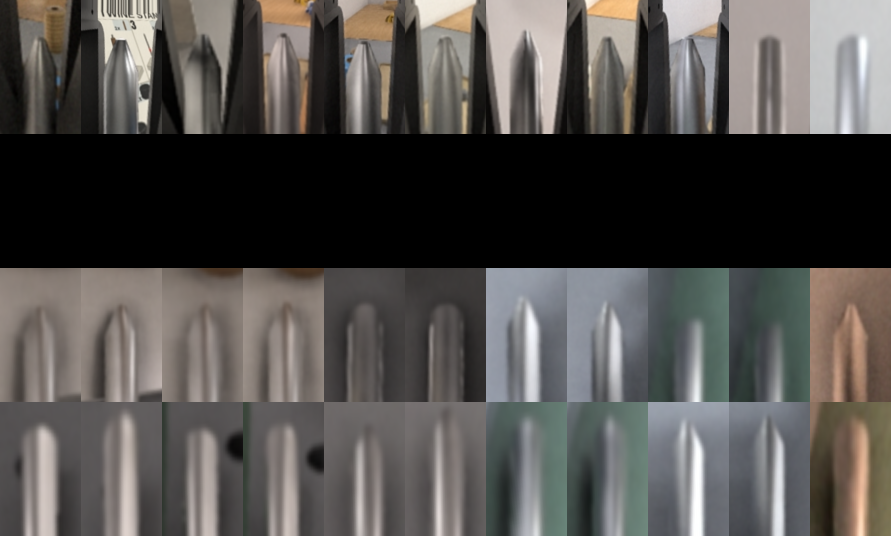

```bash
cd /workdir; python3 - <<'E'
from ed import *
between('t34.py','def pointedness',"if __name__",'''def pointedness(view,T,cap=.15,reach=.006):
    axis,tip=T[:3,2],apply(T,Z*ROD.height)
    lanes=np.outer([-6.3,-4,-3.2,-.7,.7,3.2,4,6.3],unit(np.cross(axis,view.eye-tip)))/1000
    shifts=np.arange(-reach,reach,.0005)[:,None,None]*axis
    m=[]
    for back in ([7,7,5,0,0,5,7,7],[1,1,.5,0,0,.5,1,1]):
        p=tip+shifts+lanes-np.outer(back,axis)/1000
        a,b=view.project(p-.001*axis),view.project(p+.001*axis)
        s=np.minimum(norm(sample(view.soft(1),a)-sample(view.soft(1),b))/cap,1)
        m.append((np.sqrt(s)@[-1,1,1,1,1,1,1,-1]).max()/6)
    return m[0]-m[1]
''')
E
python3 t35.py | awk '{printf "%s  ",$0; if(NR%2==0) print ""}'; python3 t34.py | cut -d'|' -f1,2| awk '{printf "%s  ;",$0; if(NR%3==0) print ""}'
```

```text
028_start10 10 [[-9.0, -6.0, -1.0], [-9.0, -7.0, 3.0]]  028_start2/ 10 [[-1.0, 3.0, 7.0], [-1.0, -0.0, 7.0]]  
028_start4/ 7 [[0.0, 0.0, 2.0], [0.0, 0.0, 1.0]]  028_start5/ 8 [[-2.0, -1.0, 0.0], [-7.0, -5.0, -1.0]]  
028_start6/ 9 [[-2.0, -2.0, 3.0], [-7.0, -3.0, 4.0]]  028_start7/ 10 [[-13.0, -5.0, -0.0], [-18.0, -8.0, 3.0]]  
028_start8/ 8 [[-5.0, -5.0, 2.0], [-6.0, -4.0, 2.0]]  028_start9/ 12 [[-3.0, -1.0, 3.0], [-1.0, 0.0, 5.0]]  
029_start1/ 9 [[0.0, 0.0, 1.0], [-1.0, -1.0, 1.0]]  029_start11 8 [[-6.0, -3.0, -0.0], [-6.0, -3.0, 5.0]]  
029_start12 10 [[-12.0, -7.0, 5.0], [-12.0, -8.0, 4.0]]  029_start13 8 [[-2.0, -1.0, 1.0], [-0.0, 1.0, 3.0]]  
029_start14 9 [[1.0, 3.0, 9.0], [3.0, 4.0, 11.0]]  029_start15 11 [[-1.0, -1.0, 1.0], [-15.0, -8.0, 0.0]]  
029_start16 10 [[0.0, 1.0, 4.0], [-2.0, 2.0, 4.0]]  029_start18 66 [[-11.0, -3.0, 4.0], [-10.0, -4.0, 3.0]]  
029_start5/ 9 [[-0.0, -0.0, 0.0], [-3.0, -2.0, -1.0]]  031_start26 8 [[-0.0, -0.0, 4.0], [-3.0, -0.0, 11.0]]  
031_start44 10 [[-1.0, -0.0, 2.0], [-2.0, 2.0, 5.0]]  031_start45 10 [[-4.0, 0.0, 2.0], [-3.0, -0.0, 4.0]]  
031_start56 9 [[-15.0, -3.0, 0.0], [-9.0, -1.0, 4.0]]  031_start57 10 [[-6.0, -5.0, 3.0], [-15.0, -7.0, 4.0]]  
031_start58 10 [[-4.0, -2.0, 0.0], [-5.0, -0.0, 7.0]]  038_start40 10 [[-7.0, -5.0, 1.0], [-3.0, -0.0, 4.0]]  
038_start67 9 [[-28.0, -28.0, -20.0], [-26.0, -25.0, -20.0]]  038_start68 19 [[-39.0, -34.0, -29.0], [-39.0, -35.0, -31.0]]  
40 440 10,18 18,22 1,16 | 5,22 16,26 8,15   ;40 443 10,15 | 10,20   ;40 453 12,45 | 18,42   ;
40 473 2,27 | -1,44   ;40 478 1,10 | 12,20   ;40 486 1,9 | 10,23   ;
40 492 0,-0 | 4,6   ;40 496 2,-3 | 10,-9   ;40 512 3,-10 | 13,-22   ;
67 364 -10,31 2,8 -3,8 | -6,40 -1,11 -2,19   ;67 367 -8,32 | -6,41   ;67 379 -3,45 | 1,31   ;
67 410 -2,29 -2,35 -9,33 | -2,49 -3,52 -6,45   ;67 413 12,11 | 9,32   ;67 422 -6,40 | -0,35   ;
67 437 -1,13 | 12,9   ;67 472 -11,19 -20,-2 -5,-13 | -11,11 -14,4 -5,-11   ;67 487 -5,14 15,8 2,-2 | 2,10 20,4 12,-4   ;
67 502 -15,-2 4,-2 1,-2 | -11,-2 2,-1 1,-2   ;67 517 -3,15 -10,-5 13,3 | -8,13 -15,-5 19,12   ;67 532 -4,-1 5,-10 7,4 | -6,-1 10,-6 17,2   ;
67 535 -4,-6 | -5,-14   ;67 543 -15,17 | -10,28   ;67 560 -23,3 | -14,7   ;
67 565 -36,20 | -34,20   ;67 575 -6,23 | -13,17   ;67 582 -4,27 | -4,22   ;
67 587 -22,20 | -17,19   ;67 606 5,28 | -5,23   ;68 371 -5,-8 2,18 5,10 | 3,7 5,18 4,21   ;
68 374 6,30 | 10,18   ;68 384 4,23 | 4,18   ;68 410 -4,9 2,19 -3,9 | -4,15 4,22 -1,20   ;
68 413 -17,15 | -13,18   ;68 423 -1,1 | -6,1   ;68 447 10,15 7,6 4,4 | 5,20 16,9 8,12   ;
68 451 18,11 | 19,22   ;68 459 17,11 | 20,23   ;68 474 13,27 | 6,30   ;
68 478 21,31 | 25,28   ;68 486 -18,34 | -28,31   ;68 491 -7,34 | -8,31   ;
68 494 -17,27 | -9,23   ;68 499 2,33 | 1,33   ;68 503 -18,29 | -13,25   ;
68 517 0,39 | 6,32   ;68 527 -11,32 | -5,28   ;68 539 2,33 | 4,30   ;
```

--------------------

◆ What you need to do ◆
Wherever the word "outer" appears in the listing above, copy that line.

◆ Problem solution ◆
    lanes=np.outer([-6.3,-4,-3.2,-.7,.7,3.2,4,6.3],unit(np.cross(axis,view.eye-tip)))/1000
        p=tip+shifts+lanes-np.outer(back,axis)/1000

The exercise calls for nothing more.